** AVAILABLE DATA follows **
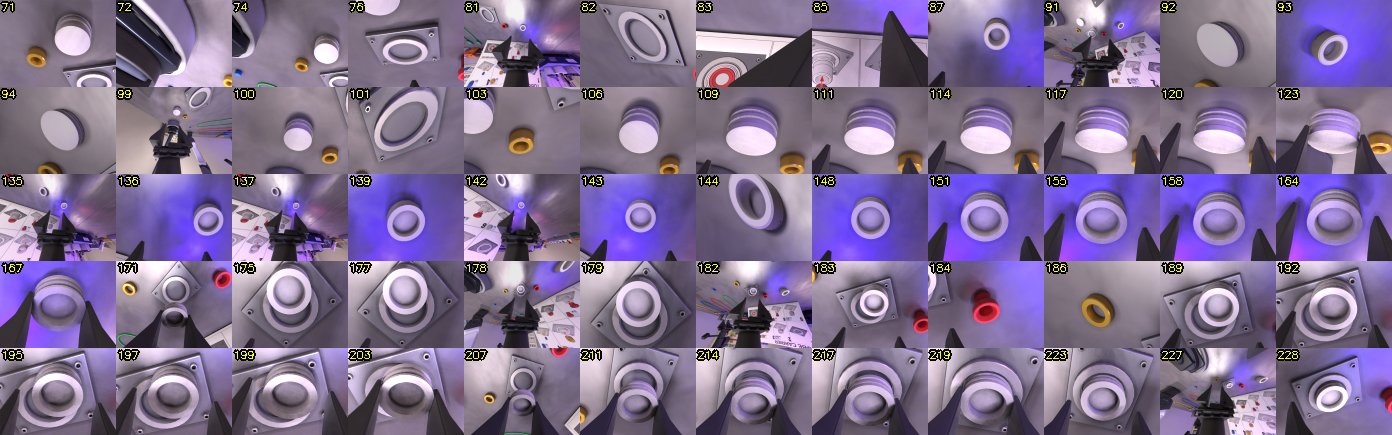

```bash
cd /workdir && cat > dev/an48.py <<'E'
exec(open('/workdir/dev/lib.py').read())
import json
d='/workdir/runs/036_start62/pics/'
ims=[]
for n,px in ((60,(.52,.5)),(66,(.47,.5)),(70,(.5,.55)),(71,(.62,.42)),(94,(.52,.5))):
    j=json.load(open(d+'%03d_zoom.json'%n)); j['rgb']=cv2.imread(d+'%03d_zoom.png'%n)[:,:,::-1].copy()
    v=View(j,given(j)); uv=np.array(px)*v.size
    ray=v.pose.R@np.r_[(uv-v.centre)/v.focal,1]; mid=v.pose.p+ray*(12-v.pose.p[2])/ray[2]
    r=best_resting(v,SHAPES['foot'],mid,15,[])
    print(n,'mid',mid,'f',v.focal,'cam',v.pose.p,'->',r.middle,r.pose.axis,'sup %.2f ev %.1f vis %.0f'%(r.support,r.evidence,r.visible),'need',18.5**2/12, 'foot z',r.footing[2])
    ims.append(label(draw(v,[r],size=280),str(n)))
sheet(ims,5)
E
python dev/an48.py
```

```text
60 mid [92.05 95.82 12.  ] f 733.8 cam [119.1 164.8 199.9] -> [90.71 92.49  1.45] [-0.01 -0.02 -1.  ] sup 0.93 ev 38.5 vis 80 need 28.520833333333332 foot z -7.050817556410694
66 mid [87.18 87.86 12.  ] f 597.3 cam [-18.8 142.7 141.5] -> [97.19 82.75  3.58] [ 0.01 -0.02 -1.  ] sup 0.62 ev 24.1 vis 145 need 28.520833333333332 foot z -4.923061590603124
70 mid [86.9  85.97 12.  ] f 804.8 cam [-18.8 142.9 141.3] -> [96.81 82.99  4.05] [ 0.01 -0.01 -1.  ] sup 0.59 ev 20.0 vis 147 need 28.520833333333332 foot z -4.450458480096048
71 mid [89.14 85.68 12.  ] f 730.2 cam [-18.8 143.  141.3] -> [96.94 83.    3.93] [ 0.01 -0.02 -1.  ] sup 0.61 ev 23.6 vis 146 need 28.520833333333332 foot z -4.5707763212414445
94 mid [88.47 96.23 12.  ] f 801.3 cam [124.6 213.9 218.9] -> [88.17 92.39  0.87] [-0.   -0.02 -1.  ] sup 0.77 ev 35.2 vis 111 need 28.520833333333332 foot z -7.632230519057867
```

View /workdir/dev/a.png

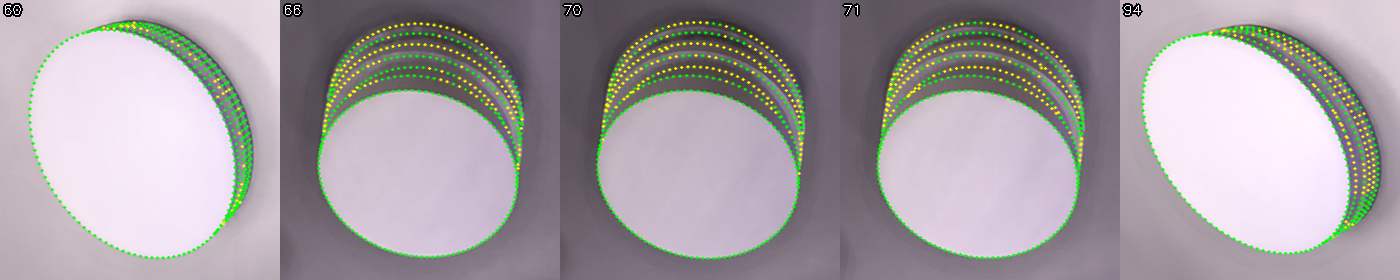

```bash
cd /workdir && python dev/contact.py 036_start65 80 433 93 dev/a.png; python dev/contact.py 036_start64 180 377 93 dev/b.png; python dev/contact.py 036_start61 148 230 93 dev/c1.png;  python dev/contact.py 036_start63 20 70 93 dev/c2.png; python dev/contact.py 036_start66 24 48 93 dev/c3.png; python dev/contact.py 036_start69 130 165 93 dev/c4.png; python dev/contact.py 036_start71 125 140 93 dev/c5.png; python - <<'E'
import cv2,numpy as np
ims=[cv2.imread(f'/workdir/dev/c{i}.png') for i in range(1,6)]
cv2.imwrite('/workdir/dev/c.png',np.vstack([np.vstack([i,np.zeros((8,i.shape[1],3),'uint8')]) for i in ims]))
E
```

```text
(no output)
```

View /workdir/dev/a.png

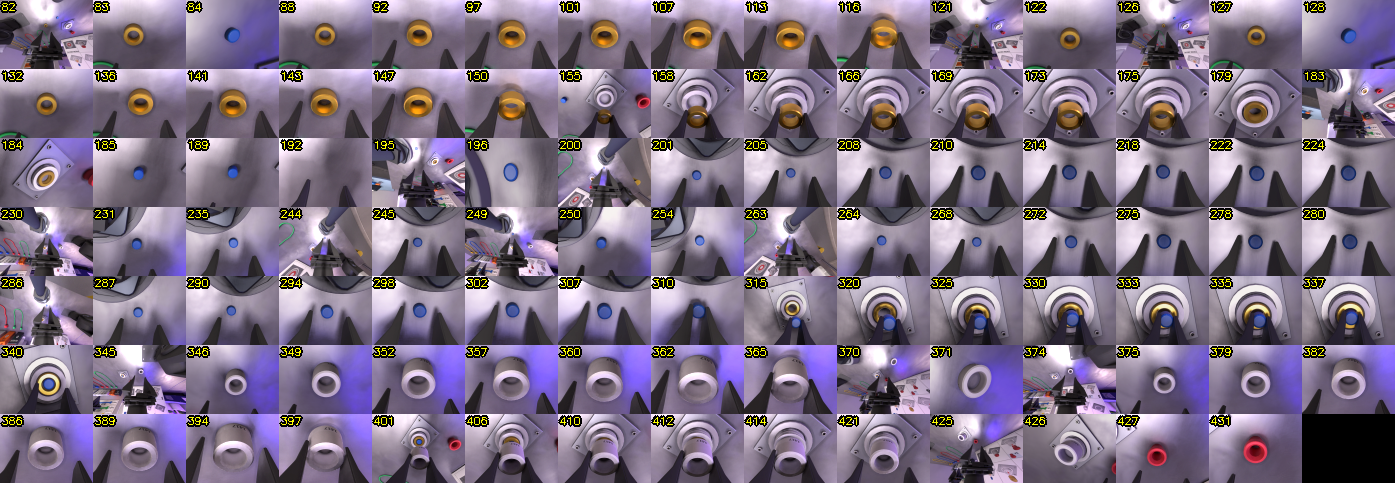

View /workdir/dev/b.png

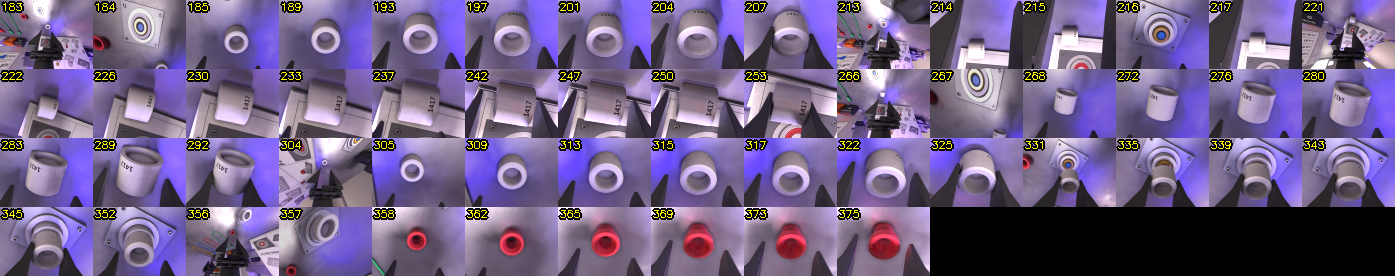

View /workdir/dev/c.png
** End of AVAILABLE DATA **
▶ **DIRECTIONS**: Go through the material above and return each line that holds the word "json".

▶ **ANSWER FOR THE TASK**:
import json
    j=json.load(open(d+'%03d_zoom.json'%n)); j['rgb']=cv2.imread(d+'%03d_zoom.png'%n)[:,:,::-1].copy()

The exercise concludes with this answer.